The RAS is the basis of serendipity and the Law of Attraction, those coincidental meetings or happenings that occur at the perfect time, but it’s not because something new suddenly showed up. It was there all along but it just didn’t register. We simply didn’t notice, because it wasn’t relevant.


Repetition and Detail

Too much repetition is bad…

Image by teetasse from Pixabay

Especially when we’re new to the writing game, we can overdo this repetition habit, because we want to make sure our readers get the point we’re making, but that’s doing a disservice to our audience.


When the information is incidental, repeating it or describing it in detail to get the point across only irritates your reader, because they’ll expect it to become significant later in the story. We need to respect our readers’ intelligence and give them the opportunity to put the pieces together on their own.


Sometimes we’ll use the same words and phrases over and over because we can’t think of a better way to say the same thing. This is why a thesaurus is an invaluable tool for making your story’s vocabulary more varied and interesting. There are dozens of ways to say “walked”, for example. “Ambling” has a whole different meaning from “striding” or “tiptoeing”. Be creative when avoiding repetition. 


In order to avoid redundancy, we can use online editors to help discover where we’re overusing certain words and phrases. Editors such as ProWritingAid, Hemingway, Grammarly and Autocrit are invaluable tools to help us improve our writing.


Except when it’s not

  • Repetition adds emphasis to particular ideas. We can learn to use it where it will have the most impact. 
  • It can make our story feel more convincing, more emotional, or more dramatic. 
  • Repetition can create a rhythm, a poetic or musical quality to the words that makes them appealing. This makes them memorable.
  • Repetition can be a pattern interrupt. By repeating a word or phrase, you stop the reader cruising along and cause him to stop and take notice.
  • It can be a powerful tool for persuasion — to make your reader understand a point or change his mind.


Too much detail is bad…

Not only too much detail, but even more importantly, the wrong detail is bad. When we wax poetic about a coffee mug, there had better be a good reason for the reader to remember that mug. It must show up later in the story, as a critical clue, a symbol, a solution or resolution of some kind. Otherwise, it’s just fluff.

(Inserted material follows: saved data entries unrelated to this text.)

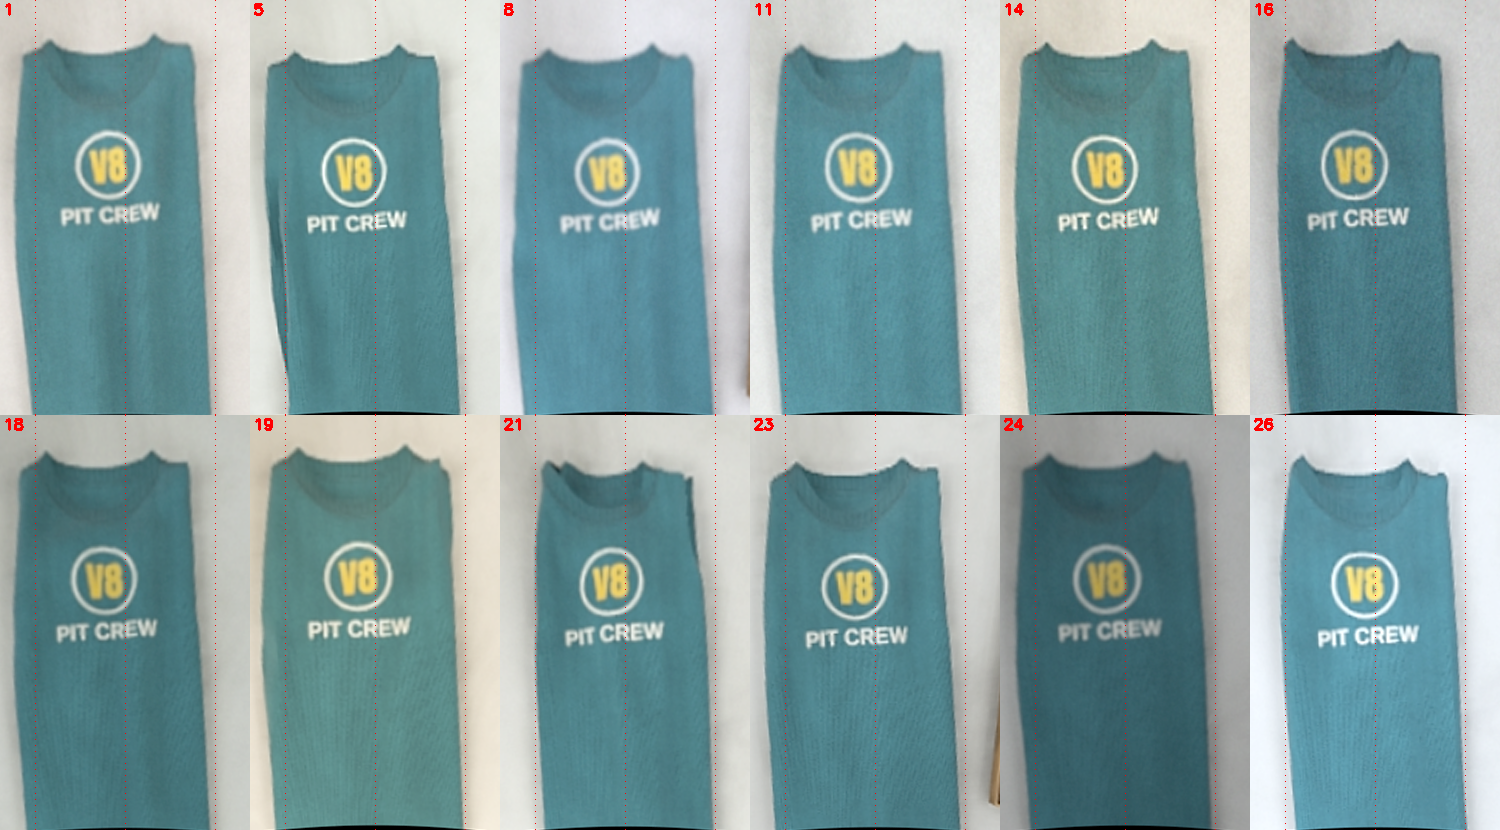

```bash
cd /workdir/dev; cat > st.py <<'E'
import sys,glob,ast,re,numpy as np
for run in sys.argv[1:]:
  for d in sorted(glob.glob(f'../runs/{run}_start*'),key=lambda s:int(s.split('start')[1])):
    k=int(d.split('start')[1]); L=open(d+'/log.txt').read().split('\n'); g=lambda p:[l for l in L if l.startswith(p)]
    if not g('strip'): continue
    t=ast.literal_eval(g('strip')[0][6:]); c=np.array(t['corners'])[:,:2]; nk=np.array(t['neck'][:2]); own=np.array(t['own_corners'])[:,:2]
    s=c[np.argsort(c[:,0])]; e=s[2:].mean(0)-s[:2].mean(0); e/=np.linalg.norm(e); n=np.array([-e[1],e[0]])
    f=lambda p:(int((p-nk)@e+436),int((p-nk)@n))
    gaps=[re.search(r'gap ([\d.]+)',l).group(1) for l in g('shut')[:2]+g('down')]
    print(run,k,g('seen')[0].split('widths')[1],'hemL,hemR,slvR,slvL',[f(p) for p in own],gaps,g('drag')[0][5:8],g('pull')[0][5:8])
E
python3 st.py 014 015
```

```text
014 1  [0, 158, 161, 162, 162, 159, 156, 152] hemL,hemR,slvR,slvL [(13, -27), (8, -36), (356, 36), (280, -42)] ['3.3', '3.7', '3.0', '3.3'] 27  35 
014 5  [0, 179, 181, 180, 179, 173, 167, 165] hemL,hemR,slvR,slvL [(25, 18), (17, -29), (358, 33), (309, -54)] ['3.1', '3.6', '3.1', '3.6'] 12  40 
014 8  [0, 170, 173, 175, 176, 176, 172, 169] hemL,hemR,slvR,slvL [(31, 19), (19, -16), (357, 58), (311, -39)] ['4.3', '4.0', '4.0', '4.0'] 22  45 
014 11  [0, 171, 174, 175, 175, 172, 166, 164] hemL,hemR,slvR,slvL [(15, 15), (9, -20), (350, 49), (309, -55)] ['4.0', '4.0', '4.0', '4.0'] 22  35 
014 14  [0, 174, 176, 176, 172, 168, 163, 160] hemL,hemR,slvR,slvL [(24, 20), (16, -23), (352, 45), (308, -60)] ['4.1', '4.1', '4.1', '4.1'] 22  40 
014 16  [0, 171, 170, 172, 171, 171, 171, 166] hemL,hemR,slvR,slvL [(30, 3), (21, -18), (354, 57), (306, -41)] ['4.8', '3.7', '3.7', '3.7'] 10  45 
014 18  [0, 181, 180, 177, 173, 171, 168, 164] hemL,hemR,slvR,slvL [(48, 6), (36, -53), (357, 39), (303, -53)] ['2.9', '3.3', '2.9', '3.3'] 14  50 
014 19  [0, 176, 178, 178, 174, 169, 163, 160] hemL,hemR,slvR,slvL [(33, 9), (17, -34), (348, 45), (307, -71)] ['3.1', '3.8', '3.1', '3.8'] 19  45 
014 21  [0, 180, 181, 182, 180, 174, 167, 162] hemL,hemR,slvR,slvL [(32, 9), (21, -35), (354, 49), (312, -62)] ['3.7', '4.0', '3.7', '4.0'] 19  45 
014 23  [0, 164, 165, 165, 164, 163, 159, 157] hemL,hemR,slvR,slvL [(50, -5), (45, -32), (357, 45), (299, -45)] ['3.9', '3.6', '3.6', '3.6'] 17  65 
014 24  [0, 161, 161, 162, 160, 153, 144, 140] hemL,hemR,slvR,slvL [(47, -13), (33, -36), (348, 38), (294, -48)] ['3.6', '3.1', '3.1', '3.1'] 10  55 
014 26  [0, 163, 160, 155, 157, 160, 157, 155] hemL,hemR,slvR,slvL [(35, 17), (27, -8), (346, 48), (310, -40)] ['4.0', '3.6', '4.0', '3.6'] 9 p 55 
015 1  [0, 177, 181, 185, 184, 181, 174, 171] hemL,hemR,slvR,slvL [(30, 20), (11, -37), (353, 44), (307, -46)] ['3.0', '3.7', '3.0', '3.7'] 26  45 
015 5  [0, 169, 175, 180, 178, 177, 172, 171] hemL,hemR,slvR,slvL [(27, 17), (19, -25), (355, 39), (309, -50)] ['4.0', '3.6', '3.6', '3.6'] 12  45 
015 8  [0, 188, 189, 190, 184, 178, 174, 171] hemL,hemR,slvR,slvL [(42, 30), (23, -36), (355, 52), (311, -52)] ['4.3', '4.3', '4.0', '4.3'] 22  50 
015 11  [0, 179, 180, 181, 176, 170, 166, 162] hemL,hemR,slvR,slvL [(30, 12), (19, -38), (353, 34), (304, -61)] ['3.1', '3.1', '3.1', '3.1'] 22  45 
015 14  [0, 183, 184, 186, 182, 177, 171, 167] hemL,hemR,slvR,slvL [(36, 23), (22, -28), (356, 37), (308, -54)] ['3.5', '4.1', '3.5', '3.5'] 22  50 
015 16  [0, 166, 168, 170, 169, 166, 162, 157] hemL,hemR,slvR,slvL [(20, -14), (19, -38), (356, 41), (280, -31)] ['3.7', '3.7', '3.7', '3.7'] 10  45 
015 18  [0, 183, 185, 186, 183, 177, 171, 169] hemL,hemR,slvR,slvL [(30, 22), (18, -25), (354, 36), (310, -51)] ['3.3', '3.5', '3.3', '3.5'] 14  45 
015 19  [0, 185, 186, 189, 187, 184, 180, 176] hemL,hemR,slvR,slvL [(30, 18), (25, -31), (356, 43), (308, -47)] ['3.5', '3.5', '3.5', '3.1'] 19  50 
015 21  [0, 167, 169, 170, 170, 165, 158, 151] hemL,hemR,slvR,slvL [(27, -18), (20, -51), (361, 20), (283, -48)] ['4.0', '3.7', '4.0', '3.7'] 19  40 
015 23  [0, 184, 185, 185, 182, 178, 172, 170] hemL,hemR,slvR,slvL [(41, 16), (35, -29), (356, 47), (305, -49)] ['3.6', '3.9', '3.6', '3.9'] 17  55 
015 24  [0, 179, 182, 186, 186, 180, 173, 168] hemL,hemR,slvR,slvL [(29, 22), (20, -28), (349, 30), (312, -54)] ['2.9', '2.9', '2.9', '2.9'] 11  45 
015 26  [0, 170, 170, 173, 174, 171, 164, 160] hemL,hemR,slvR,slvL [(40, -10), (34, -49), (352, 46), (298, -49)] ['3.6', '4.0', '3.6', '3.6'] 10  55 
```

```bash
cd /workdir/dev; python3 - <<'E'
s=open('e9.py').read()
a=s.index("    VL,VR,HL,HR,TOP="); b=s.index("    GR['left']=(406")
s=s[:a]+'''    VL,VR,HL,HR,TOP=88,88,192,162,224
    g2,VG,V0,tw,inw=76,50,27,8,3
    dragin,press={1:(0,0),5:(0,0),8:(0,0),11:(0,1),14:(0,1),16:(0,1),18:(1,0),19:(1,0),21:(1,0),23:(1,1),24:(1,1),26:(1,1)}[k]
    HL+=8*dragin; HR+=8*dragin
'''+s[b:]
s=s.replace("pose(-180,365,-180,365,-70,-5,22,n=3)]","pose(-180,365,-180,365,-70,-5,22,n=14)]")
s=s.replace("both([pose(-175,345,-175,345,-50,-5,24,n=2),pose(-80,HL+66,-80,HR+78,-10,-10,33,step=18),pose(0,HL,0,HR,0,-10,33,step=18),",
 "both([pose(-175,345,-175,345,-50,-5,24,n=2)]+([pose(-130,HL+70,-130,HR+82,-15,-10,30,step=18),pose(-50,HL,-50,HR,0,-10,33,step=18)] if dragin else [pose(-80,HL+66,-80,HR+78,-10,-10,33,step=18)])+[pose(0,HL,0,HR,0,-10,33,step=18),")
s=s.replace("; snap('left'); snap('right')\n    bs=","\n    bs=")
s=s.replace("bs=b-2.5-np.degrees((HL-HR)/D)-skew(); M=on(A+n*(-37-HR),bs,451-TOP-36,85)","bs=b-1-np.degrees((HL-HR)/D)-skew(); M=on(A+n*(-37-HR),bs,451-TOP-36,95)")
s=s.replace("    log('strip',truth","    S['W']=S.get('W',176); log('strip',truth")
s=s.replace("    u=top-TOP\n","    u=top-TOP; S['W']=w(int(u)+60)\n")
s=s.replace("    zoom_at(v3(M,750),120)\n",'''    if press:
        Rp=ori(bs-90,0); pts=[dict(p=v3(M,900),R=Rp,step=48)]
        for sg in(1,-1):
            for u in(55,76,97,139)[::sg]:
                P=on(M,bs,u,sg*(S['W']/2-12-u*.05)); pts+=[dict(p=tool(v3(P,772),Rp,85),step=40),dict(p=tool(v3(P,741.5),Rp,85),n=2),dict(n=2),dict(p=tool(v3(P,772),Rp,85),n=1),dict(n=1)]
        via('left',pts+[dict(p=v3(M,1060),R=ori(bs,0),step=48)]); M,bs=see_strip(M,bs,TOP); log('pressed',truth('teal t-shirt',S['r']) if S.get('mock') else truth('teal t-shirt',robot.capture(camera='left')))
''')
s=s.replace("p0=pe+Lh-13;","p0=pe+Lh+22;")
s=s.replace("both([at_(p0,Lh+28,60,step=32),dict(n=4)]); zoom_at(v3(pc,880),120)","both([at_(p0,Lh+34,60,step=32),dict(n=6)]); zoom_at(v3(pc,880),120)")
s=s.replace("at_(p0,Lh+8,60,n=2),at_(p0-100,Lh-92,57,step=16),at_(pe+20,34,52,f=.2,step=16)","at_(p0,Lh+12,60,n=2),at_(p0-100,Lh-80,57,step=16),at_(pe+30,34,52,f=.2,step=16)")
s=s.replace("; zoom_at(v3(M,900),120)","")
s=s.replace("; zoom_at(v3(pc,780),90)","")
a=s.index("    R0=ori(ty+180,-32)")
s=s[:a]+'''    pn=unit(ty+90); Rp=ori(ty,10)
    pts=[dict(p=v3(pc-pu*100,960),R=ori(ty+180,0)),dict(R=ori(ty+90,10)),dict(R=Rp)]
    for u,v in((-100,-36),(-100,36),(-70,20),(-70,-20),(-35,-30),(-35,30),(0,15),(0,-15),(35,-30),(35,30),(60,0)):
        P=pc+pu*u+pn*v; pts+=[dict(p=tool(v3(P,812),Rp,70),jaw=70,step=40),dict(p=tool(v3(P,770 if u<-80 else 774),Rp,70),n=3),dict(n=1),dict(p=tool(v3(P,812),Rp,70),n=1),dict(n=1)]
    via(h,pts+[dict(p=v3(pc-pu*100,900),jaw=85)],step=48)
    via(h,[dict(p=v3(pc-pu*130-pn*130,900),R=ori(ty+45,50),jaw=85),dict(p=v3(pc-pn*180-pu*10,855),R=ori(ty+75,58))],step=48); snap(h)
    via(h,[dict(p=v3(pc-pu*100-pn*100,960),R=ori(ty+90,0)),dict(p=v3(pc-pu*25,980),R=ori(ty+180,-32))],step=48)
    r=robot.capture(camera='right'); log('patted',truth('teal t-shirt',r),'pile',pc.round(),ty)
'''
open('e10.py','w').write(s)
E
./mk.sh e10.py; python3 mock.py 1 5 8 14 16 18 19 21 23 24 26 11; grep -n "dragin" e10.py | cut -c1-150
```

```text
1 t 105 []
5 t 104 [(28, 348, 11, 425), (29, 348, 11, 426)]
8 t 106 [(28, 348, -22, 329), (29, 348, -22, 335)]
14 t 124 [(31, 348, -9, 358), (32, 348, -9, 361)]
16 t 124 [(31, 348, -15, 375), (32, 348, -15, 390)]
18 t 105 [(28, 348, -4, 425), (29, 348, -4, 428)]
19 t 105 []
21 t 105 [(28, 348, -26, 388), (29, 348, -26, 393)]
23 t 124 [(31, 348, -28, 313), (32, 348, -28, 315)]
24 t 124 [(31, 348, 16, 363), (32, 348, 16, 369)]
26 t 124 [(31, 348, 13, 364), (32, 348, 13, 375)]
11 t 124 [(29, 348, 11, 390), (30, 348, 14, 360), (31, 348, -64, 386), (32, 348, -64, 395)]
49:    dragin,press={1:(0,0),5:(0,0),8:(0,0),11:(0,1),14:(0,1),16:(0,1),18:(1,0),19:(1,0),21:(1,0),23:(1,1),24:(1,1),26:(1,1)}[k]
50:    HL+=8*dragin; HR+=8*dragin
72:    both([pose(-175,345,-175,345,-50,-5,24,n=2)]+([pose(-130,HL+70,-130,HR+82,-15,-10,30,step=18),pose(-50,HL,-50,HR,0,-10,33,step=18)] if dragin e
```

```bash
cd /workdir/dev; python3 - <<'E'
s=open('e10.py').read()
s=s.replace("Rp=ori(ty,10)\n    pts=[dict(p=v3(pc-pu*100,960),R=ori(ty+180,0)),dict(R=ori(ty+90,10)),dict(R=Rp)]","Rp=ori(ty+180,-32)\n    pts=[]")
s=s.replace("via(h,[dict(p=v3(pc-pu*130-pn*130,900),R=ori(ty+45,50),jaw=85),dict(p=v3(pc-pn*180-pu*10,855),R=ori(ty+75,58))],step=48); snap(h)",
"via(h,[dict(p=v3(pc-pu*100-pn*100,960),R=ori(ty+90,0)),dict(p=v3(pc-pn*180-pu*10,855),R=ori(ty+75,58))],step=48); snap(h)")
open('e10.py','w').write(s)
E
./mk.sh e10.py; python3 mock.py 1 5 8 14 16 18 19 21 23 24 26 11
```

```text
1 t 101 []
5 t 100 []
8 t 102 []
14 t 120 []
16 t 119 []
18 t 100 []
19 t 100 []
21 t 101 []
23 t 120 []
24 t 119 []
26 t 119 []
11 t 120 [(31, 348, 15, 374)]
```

The amount of detail we use should always be in context. Use detail sparingly where it doesn’t matter to the main controlling idea of each chapter, scene, paragraph and sentence. Use it judiciously where it does matter — where it can add drama, understanding and impact or foreshadow future significance.


It’s critical that we know what are the most meaningful components of the scene we’re writing, and what is the main topic or theme of the current scene, chapter and overall story. Who is the Point of View character? What is the goal of the scene? What is it about? Why is it necessary? What is the turning point or point of change in the scene? All of these questions help determine the amount and the positioning of the detail we include.


If the story’s controlling idea is about redemption of the spirit, the details that matter are the ones which describe the character’s emotions, actions and reactions in relation to the conflicts which challenge him, the objects that matter to him and why, the sensory impressions he experiences. What he had for breakfast is irrelevant.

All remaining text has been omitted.